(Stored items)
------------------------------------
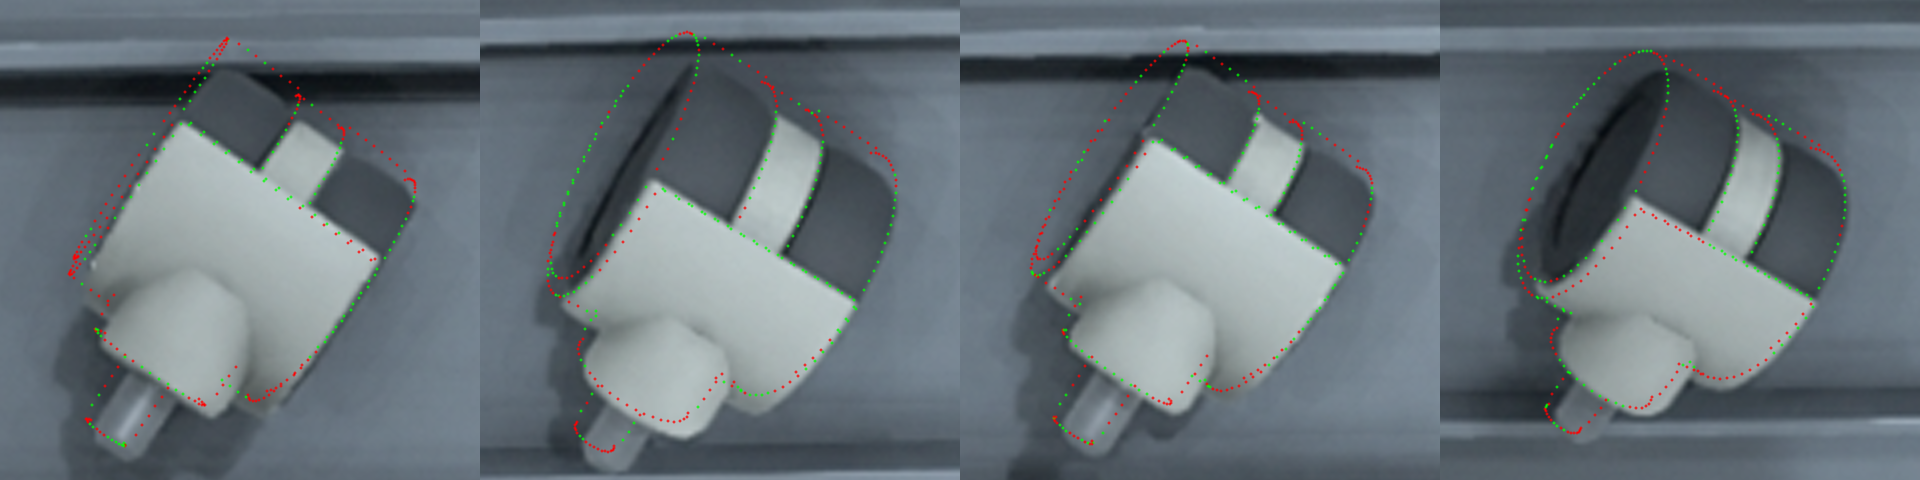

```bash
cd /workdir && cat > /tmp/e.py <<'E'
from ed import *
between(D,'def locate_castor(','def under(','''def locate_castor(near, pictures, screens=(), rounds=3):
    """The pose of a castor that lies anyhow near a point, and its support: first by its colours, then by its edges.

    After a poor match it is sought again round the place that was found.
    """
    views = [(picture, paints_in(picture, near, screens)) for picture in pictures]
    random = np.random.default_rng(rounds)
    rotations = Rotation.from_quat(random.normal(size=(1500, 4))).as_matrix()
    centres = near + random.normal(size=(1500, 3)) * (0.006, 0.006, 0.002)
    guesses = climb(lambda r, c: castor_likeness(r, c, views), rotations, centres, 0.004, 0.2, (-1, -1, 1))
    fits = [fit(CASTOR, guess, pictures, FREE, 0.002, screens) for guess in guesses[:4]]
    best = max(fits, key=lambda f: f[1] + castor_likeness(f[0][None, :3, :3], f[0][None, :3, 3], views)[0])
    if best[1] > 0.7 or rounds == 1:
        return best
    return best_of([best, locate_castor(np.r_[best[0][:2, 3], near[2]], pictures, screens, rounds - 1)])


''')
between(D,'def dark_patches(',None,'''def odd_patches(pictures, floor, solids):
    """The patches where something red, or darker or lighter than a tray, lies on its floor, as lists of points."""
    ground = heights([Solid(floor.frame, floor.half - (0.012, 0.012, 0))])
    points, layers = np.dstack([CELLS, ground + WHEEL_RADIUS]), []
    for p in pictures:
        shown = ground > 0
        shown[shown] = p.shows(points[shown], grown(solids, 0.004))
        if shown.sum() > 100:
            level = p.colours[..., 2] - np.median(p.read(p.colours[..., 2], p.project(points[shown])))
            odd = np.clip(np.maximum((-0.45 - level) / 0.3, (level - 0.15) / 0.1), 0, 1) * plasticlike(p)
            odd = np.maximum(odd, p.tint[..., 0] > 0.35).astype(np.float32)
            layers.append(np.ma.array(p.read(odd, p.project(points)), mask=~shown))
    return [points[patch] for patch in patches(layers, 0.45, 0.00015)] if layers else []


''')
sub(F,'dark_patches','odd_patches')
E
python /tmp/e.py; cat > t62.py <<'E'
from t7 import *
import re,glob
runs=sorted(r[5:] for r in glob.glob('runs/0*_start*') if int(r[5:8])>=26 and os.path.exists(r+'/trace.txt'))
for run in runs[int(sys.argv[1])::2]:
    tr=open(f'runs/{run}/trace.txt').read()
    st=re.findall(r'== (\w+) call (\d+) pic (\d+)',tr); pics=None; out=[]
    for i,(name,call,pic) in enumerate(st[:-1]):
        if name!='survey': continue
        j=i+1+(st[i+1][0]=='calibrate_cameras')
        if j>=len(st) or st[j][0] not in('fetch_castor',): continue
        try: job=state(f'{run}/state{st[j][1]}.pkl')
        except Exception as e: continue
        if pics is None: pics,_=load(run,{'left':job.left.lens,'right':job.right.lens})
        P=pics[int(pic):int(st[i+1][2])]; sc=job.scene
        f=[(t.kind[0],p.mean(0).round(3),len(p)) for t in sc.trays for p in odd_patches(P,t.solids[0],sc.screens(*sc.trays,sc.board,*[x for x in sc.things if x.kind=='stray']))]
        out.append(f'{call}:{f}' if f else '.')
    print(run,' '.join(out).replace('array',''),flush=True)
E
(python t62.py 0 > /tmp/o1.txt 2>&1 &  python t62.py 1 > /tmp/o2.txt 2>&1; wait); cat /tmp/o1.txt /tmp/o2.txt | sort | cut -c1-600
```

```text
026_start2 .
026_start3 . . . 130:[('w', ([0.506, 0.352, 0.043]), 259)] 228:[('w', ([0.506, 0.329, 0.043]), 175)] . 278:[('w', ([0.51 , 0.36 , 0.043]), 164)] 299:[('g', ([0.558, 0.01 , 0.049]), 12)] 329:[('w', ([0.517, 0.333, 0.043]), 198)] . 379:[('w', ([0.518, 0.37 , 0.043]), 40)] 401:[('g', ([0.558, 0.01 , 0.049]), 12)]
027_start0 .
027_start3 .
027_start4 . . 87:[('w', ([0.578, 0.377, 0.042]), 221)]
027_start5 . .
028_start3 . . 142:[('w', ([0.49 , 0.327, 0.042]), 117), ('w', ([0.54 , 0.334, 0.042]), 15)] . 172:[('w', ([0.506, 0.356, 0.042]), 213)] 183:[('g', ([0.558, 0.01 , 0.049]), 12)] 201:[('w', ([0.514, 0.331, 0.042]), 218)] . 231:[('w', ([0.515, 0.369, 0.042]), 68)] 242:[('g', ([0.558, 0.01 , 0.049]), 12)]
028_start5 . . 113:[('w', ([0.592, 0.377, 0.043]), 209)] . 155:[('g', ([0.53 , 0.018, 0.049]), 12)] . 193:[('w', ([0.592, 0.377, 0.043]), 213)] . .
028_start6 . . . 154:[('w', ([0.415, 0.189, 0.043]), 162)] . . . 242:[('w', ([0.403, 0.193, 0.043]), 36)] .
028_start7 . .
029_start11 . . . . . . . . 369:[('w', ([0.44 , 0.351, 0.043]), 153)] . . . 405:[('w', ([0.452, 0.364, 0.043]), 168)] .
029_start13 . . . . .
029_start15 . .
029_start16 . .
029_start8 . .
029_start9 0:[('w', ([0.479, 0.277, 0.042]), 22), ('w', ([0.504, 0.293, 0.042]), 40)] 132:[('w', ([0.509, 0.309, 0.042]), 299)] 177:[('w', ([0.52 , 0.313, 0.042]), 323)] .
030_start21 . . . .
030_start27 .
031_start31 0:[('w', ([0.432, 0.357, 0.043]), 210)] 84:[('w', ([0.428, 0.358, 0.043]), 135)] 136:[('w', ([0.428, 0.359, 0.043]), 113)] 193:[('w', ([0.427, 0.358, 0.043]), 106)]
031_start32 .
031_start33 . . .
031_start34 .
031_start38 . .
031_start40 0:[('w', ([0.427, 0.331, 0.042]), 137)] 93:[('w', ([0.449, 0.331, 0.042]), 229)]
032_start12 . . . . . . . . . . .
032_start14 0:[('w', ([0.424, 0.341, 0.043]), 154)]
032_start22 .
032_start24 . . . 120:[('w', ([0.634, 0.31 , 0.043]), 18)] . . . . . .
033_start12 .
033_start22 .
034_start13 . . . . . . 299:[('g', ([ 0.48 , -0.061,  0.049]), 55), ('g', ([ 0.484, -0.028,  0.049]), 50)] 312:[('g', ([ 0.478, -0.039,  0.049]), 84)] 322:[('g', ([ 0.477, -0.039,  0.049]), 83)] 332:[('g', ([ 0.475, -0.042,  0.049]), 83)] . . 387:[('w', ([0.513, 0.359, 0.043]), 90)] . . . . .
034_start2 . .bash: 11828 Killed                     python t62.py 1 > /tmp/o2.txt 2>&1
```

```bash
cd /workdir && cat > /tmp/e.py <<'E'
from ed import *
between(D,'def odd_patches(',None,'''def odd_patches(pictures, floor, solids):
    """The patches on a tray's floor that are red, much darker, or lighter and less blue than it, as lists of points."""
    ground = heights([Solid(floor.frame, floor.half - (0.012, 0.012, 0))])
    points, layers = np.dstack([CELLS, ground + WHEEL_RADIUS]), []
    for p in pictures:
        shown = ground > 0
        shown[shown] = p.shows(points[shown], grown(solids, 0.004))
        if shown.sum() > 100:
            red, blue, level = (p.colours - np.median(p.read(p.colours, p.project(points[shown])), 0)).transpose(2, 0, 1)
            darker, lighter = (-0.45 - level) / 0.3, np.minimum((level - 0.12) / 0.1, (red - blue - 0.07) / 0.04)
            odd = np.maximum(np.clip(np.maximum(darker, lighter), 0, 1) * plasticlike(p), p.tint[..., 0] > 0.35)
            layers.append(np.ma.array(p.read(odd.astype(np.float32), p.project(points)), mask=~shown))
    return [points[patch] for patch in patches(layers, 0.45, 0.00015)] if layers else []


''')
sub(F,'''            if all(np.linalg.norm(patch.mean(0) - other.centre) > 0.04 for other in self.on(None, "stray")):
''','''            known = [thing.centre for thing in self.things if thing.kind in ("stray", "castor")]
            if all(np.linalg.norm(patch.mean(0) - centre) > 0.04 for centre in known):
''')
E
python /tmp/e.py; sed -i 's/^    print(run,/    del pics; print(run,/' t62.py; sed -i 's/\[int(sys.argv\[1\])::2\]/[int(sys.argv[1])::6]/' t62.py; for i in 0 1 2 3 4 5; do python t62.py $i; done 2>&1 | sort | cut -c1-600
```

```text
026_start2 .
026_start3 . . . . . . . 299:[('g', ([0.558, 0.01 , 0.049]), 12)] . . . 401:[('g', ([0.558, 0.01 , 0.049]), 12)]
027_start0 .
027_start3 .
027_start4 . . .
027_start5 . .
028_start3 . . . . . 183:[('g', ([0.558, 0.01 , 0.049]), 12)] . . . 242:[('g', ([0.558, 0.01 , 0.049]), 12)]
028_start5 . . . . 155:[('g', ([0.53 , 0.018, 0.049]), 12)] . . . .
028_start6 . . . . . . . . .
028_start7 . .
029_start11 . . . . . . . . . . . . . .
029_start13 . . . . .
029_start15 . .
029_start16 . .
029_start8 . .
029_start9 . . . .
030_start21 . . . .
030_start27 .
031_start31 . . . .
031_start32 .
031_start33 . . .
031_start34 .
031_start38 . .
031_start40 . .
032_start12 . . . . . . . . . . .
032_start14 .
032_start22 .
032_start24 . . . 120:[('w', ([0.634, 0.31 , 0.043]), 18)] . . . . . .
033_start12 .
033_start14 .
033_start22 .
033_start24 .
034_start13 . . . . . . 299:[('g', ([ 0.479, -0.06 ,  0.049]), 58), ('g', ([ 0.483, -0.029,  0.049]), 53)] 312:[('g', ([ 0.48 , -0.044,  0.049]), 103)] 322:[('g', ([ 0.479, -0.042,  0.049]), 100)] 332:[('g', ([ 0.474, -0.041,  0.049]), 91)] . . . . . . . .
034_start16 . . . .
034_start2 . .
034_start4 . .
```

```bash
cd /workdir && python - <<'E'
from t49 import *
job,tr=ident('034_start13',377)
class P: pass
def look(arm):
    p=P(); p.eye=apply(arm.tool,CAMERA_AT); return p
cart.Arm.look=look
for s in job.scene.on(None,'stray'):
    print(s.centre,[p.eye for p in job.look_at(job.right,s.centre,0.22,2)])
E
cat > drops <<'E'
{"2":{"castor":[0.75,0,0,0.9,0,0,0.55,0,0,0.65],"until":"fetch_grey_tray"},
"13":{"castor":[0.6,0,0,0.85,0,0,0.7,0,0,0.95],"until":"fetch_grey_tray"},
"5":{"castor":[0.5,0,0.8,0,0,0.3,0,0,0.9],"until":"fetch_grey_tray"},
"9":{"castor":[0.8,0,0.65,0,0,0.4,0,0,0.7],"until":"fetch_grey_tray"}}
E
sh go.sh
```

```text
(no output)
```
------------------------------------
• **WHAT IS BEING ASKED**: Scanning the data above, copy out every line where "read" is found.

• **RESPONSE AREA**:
            level = p.colours[..., 2] - np.median(p.read(p.colours[..., 2], p.project(points[shown])))
            layers.append(np.ma.array(p.read(odd, p.project(points)), mask=~shown))
    tr=open(f'runs/{run}/trace.txt').read()
            red, blue, level = (p.colours - np.median(p.read(p.colours, p.project(points[shown])), 0)).transpose(2, 0, 1)
            layers.append(np.ma.array(p.read(odd.astype(np.float32), p.project(points)), mask=~shown))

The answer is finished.